I picked up “American Insurgents, American Patriots” for two main reasons. One is that two of my direct ancestors fought in the American Revolution as citizen soldiers in the New York Militia, and I wanted to better understand their motivations and their experiences. The second reason is that I'm an Occupier, and reading about an earlier generation of American revolutionaries and patriots is inspiring to me.
A couple of things strike me about this book. One is that the ground-level radicals and patriots who made the American Revolution happen had a far more radical conception of direct action than any Occupier. In 1774, two years before the War of Independence officially began, insurgents in New England used a campaign of mob violence and intimidation to drive every official loyal to the British government out of the countryside, leaving the British and loyalists isolated in the cities where they had soldiers to protect them. If the “Sons of Liberty” of 1774 could comment on today's events, they'd be amazed at how peaceful the Occupy movement has been.
The next thing that occurs to me is that the United States government of 2012 has vastly more coercive power than the British Empire of 1774 ever had. The British Empire didn't have anything like the surveillance capability of the US government, it didn't have anything like the modern prison system, and its army had nothing like the disparity in technology that now exists between the US Army and the American public. In 1774, ordinary people could and did offer real resistance to their government in a way that would no longer be possible.

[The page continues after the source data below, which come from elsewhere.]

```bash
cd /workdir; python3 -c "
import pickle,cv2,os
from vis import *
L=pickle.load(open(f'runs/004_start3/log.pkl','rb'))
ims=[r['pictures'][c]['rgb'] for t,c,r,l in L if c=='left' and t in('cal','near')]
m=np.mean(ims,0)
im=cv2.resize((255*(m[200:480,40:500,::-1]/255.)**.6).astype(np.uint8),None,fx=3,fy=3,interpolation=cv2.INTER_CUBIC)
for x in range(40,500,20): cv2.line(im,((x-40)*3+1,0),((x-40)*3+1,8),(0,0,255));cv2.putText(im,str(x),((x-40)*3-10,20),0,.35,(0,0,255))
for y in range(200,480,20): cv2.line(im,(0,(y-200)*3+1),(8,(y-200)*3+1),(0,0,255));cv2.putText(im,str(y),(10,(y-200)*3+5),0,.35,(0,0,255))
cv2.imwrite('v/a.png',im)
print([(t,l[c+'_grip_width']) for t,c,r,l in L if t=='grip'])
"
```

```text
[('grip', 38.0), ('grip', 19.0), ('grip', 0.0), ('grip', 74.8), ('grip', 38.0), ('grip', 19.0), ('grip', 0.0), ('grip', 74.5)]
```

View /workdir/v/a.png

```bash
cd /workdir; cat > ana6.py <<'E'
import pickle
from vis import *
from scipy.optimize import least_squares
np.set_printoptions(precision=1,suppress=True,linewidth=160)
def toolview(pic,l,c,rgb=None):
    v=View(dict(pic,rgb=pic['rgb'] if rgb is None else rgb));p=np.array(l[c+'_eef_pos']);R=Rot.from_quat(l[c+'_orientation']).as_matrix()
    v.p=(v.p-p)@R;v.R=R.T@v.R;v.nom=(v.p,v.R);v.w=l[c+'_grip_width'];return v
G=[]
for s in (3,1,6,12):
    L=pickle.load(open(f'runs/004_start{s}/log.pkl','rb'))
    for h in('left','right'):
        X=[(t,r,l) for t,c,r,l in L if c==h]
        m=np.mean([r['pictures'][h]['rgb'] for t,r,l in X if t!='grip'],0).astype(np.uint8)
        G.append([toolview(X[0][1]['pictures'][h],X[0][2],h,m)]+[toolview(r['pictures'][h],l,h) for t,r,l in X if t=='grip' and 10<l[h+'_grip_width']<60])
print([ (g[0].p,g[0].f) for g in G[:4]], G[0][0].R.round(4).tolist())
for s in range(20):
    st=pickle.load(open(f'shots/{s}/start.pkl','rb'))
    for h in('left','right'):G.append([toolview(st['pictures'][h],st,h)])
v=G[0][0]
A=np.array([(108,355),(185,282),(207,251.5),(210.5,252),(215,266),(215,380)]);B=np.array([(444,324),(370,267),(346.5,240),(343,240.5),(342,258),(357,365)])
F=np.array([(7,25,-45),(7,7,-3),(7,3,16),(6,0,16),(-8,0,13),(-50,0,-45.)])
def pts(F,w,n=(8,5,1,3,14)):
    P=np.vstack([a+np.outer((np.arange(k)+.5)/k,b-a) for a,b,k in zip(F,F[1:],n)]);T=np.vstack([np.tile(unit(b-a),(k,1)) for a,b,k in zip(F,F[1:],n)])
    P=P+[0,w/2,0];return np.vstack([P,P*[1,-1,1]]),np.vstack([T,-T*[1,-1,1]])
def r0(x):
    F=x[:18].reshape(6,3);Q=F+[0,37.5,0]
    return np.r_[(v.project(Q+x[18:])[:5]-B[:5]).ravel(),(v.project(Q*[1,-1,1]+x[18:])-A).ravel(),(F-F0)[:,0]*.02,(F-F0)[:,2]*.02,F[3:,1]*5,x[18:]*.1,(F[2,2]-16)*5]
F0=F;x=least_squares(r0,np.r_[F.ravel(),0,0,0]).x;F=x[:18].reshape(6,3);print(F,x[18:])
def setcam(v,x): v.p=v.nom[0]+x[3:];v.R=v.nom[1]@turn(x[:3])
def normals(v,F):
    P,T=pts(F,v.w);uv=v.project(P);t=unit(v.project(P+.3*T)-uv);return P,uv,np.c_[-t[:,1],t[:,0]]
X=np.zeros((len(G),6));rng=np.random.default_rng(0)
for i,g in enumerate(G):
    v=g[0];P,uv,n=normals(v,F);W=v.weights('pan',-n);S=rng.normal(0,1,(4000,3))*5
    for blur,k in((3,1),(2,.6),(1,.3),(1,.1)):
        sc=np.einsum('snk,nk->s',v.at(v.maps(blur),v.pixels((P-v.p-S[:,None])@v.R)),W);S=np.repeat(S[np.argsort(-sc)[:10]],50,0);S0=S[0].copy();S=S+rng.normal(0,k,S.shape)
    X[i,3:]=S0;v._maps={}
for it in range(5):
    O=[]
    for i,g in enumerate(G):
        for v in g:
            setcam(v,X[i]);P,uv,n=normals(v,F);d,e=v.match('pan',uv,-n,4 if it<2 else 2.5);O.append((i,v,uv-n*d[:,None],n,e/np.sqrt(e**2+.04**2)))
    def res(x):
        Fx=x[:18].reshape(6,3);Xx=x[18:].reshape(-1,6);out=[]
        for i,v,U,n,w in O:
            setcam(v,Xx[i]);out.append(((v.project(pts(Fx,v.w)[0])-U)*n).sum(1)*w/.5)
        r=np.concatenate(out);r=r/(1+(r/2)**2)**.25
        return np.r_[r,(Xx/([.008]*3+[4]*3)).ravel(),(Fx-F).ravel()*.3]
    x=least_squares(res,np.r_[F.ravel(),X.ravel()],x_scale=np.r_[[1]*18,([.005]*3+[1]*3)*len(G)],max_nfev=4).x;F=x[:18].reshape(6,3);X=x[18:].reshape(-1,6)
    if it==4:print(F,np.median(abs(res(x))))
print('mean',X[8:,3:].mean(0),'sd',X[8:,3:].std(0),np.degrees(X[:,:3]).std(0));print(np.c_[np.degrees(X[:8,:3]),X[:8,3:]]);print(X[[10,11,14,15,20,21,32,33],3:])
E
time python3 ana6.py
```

The final thing that occurs to me is that the typical American rebel of 1774 and onward was a mix of beliefs and motivations that have since become separated into distinct factions. The first American revolutionaries were motivated by fierce egalitarianism, a firm and passionate belief in individual rights and liberties, evangelical Protestantism, and a belief in the sanctity of private property. I would say that the activists of the Occupy movement represent the egalitarian and rights-based aspects, while the Tea Party represents the evangelical Protestant and private property aspects of the American tradition.